This morning I joined Anil on a guided tour of Andover High School. He pointed out key parts of the electric and heating framework for the building. Starting with the main power switch and working down to the sub-panels distributed throughout the school it became easier to visualize the tree structure of the circuitry. It also became appart how challenging it is to navigate the electrical map, so it’s good that the other team(s) are working on improving this.
Later on Anil will show me more about the structure of the building’s heating and ventilation system. Also soon he will be providing our team with more data samples which will be really helpful for branching out our expectations for power usage, and it will allow us to test the usefulness of what has been done so far.
Back to the code
I moved the work from yesterday into a function and tweaked some labels:
""" adjust_sample: Series *int --> Series returns an adjusted version of the data that approximately follows the energize fitted lognormal distribution Buffer count (for setting the quantiles) defaults to 1 on each side (to take the place of the 0th and 100th percentiles) and can optionally be changed """ def adjust_sample(series, buffer=1): fit_params = lognorm_params(series) s_sorted = series.sort_values() q_step = 1/(series.size+2*buffer-1) q_array = np.linspace(buffer*q_step, 1-buffer*q_step, series.size) quantiles=pd.Series(q_array, s_sorted.index).sort_index() return pd.Series(stats.lognorm.ppf(quantiles,*fit_params), quantiles.index)
I’ve been playing around with this and have found some areas where it succeeds, and plenty of areas where it has some trouble.

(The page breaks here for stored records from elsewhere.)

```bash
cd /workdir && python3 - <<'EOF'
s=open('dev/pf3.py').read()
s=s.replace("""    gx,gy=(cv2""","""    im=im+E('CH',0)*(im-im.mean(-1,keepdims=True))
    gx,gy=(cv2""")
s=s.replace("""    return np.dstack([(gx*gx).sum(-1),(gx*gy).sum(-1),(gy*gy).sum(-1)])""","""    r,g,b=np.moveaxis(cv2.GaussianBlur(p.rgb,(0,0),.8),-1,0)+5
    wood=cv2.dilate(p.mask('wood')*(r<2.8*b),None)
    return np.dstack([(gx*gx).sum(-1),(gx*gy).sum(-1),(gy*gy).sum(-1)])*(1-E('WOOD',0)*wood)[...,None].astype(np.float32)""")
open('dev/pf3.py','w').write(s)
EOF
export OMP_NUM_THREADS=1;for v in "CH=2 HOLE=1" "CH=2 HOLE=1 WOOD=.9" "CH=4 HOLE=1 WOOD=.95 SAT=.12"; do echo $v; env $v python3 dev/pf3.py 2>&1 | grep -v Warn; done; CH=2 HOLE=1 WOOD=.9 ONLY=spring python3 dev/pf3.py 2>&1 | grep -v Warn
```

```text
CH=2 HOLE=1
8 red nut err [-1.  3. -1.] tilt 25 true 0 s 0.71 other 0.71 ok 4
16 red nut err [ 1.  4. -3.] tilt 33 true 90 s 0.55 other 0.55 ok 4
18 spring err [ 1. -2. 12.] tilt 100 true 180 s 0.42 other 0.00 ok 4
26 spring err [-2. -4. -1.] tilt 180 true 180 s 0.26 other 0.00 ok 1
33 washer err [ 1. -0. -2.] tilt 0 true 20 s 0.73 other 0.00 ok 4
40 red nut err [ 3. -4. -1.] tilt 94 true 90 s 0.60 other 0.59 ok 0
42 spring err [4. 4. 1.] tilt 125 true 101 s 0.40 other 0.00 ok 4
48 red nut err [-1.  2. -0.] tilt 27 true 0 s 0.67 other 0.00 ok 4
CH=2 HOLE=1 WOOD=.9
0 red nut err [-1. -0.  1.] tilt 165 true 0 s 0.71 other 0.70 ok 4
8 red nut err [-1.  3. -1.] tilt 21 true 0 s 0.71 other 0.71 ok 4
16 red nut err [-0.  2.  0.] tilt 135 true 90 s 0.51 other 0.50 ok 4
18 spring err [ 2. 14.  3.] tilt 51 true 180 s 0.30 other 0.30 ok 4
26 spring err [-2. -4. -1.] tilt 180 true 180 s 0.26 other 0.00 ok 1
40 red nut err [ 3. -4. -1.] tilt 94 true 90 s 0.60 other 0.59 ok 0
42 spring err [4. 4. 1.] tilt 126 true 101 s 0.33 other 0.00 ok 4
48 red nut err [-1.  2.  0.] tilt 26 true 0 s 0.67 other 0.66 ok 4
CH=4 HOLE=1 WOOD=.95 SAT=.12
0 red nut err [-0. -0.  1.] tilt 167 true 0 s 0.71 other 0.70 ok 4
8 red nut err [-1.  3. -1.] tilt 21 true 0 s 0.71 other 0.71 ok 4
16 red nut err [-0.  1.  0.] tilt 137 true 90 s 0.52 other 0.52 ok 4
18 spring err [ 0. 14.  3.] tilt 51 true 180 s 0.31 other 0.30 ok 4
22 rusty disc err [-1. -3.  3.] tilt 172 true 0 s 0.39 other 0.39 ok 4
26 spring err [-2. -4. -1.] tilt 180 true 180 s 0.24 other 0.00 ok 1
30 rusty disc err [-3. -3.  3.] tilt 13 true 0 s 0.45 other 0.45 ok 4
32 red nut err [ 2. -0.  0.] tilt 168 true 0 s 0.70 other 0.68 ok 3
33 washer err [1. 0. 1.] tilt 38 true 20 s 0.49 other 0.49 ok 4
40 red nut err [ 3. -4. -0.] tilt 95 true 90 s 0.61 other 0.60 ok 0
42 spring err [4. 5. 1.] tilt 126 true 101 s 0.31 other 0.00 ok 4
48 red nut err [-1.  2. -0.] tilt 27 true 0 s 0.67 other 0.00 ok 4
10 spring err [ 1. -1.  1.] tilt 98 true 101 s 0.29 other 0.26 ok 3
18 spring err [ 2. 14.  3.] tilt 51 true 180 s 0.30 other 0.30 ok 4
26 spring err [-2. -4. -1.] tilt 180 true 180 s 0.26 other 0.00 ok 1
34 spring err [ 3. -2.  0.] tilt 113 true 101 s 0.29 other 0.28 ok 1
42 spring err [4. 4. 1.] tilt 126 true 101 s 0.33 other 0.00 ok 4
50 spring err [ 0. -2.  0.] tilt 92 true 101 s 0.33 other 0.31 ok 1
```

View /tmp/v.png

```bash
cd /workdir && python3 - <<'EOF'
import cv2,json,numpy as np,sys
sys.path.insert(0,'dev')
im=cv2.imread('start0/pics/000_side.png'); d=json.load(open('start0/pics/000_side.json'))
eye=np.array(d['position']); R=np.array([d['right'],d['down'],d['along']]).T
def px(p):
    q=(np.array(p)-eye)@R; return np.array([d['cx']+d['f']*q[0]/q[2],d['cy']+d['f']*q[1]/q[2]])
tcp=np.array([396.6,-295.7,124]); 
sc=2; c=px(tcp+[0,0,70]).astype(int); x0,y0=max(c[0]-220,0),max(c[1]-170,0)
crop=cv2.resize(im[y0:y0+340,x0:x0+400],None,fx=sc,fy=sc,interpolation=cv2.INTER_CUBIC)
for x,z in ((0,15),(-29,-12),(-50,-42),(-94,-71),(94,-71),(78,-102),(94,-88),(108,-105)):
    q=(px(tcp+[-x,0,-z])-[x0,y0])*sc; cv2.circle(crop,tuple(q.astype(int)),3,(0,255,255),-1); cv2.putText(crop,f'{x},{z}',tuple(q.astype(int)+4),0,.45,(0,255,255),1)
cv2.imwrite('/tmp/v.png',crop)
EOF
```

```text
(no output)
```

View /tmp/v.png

Here’s a few subplots of the adjustments running on subsets of the weekend data:
The Lighting plot looks good and shows a solid 6.85% improvement. The Main and Plug load show a nice improvement but it’s questionable how realistic the fit is. The Gym plot is a different story. The fit is not able to keep up with the crazy looking data sample. The histogram looks just as raggedy as the KDE suggests. I think the model makes a decent effort, but by smoothing out all the spikes in the data it ends up using more energy that the sample did. To be fair, the data is more of a problem here than the model is.
The night data doesn’t look too bad:
But the summer data is a nightmare:
Again, the problem is really with the data itself. We’re assuming a log-normal distribution, and the summer samples don’t seem to be following any sort of traditional distribution. Why the erratic data?
Either there really is some ridiculous randomness going on in the data, or there are underlying variables causing the distortion of the distribution. I’m thinking that for this reason the Poisson regression method will allow us to better refine our distributions to rule out as many variables as possible.
But for samples that do follow a relatively lognormal distribution, this seems to be doing a good job of filtering out the abnormalities and yielding reasonable savings values.
You may notice that the blue adjusted KDE doesn’t always follow the the purple fitted distribution. It even looks like the adjusted value distribution extends below 0 kW in some subplots. I looked into it, and it’s an issue with the way a KDE plot is calculated. if you plot the histogram it follows the model more closely.
Random side note: while I was tweaking the buffer value, I realized it may be easier to let the user specify a buffer percentage rather than count? (e.g. a buffer that excludes 2% of the model values on either tail). Note that depending on the sample size this may cause issues with the fit of the adjusted sample.
Tomorrow I’ll be meeting with the group and Anil so we can reconvene and get some more data to work with.